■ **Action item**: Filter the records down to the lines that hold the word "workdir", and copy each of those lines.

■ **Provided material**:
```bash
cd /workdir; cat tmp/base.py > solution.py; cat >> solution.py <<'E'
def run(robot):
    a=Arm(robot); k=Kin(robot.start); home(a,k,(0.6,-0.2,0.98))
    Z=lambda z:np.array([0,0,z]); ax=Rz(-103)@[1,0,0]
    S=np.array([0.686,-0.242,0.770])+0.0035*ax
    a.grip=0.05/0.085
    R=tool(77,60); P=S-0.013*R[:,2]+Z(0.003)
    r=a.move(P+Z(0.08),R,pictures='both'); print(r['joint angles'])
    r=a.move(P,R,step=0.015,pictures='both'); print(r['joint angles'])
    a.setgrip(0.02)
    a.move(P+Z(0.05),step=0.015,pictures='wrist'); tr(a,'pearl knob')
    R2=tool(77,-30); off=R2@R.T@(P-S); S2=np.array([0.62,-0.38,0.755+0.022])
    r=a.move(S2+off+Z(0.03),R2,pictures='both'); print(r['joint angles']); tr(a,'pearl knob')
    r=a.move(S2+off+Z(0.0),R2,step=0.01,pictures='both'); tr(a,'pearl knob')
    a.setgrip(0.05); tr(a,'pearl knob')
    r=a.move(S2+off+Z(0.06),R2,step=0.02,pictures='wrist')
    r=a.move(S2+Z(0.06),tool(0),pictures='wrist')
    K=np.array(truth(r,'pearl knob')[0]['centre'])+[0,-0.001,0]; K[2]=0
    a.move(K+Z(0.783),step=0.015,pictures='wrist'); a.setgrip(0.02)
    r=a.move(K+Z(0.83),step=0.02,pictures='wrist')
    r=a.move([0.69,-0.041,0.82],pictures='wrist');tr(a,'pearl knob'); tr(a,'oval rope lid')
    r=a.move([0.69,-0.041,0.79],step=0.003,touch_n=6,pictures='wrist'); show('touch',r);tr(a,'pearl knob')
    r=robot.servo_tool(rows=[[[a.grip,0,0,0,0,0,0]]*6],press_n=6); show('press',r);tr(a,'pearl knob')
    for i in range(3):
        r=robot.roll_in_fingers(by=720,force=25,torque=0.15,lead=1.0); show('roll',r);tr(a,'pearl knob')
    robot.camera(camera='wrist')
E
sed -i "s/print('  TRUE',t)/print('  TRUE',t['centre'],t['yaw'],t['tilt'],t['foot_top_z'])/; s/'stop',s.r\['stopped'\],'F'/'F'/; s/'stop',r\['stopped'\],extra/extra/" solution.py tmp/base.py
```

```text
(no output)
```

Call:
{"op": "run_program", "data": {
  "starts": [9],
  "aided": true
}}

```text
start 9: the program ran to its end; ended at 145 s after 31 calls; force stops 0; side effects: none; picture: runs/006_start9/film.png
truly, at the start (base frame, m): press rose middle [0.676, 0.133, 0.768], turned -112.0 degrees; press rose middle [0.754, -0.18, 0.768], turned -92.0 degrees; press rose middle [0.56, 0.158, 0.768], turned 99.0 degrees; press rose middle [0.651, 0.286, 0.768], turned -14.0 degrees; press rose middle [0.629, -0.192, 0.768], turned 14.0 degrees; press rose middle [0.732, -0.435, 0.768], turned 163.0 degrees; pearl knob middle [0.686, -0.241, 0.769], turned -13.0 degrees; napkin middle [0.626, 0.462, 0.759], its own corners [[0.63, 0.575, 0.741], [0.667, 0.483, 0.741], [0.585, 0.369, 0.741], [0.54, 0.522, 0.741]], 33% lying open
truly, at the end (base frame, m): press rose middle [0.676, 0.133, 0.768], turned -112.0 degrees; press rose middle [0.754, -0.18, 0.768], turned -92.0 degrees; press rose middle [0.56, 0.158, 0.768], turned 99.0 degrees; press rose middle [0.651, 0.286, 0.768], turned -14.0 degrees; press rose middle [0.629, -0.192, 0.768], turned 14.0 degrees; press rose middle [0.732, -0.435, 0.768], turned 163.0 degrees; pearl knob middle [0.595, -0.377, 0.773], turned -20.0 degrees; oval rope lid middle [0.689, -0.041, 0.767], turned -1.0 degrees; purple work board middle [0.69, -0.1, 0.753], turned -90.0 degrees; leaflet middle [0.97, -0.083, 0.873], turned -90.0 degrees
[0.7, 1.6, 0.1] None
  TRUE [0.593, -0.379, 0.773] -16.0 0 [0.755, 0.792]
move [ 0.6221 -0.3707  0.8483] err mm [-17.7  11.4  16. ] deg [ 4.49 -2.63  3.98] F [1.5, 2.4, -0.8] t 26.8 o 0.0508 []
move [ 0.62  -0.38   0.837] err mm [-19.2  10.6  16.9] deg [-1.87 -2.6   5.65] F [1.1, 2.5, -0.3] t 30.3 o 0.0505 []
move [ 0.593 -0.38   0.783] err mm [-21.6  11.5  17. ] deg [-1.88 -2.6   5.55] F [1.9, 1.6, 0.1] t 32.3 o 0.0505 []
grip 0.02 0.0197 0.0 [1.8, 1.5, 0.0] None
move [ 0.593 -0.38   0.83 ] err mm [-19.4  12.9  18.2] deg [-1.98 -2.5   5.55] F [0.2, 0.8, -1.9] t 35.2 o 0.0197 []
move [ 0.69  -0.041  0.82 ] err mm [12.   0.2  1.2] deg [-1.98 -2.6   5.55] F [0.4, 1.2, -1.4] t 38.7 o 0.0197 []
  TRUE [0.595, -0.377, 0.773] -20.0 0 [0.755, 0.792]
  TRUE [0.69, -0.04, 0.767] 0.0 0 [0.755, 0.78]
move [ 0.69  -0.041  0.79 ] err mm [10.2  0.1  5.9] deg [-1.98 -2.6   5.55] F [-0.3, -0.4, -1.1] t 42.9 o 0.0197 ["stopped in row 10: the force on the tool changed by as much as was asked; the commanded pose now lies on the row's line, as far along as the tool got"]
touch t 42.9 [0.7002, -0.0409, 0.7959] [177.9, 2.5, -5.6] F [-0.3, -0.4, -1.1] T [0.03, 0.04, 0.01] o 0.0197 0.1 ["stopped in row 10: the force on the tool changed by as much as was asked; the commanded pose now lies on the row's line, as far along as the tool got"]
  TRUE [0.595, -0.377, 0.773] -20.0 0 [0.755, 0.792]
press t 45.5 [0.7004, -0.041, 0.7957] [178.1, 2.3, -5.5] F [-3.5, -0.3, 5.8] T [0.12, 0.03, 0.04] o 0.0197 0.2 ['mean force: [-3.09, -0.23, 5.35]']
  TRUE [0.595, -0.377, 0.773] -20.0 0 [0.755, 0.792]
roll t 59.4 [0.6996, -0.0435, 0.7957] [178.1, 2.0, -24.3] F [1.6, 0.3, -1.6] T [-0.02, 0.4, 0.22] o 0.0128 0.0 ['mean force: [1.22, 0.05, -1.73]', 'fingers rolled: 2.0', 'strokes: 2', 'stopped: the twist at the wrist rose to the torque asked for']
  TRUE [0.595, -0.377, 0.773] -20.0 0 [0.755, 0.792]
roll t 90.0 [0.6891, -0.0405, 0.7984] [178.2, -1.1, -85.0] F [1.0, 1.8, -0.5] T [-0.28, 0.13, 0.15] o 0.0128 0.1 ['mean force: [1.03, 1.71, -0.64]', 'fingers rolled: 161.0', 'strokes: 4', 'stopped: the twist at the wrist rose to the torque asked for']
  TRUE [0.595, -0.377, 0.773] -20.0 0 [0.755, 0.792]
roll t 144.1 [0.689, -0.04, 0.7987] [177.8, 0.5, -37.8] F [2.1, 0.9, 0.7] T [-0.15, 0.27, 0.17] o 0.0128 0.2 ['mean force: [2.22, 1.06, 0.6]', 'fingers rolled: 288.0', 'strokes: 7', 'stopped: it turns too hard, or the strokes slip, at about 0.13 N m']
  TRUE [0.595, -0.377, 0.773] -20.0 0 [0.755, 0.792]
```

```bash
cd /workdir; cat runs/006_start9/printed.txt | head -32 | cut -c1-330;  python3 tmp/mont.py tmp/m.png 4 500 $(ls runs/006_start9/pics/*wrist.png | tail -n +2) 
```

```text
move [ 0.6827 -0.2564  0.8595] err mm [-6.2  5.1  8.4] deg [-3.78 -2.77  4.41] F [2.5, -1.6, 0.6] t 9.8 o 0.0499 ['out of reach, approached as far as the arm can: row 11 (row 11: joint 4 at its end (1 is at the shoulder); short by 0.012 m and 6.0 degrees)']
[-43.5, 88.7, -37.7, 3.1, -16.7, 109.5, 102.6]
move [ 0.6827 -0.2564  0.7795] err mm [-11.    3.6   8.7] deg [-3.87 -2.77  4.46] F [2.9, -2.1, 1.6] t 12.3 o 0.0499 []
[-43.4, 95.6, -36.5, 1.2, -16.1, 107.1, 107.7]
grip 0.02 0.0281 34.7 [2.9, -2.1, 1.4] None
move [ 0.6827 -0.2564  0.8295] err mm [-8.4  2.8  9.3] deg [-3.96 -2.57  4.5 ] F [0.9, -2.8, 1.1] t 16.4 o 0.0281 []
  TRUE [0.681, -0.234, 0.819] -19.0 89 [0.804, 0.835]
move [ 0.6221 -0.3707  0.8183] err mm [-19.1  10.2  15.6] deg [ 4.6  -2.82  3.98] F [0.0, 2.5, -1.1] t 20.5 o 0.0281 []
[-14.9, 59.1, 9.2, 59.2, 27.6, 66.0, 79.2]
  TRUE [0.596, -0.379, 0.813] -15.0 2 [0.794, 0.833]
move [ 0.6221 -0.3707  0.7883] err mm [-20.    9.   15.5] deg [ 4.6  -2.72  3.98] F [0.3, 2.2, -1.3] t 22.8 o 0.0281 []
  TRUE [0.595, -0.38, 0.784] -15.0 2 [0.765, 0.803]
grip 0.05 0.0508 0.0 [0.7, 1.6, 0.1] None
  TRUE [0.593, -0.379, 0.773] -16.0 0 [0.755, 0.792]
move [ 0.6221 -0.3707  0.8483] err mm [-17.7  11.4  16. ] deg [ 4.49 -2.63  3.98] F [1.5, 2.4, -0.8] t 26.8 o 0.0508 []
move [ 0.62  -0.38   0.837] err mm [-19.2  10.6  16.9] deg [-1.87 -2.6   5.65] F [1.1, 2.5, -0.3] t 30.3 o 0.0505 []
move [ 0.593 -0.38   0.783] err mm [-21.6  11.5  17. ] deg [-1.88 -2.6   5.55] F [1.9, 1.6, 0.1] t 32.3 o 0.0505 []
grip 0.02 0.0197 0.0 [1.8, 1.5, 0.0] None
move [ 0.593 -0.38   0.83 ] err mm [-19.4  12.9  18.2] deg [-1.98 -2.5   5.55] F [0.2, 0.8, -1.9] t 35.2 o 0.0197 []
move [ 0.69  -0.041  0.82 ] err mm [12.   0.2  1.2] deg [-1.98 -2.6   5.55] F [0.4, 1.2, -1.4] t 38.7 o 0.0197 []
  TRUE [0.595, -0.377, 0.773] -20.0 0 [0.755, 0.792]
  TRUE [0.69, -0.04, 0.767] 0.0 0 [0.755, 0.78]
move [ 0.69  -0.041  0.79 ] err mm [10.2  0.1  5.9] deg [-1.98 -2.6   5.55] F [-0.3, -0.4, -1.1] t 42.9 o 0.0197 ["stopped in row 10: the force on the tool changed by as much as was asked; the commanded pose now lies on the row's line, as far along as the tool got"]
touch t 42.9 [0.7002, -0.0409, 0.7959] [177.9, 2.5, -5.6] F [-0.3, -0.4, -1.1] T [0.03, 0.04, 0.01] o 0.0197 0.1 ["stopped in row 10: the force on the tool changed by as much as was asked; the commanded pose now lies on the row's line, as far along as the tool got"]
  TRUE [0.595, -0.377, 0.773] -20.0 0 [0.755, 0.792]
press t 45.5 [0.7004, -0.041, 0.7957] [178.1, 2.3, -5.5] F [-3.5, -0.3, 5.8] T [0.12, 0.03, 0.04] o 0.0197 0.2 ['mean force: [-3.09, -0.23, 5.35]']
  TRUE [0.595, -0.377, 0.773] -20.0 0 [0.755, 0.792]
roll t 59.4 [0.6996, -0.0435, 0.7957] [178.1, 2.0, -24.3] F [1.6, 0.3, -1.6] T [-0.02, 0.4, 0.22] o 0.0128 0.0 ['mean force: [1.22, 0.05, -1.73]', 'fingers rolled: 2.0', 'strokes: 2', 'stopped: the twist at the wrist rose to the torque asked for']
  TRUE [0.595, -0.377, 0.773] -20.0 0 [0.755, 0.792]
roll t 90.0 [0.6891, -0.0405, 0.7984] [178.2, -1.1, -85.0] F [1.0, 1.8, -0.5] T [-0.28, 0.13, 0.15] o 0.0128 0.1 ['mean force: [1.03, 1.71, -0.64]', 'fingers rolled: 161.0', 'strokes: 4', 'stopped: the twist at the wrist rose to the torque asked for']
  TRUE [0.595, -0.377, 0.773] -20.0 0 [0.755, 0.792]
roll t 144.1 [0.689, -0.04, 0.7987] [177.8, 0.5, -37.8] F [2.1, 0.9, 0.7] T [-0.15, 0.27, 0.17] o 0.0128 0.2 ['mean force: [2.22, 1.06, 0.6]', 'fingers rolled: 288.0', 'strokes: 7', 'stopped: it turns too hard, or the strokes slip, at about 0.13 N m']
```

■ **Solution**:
cd /workdir; cat tmp/base.py > solution.py; cat >> solution.py <<'E'
cd /workdir; cat runs/006_start9/printed.txt | head -32 | cut -c1-330;  python3 tmp/mont.py tmp/m.png 4 500 $(ls runs/006_start9/pics/*wrist.png | tail -n +2) 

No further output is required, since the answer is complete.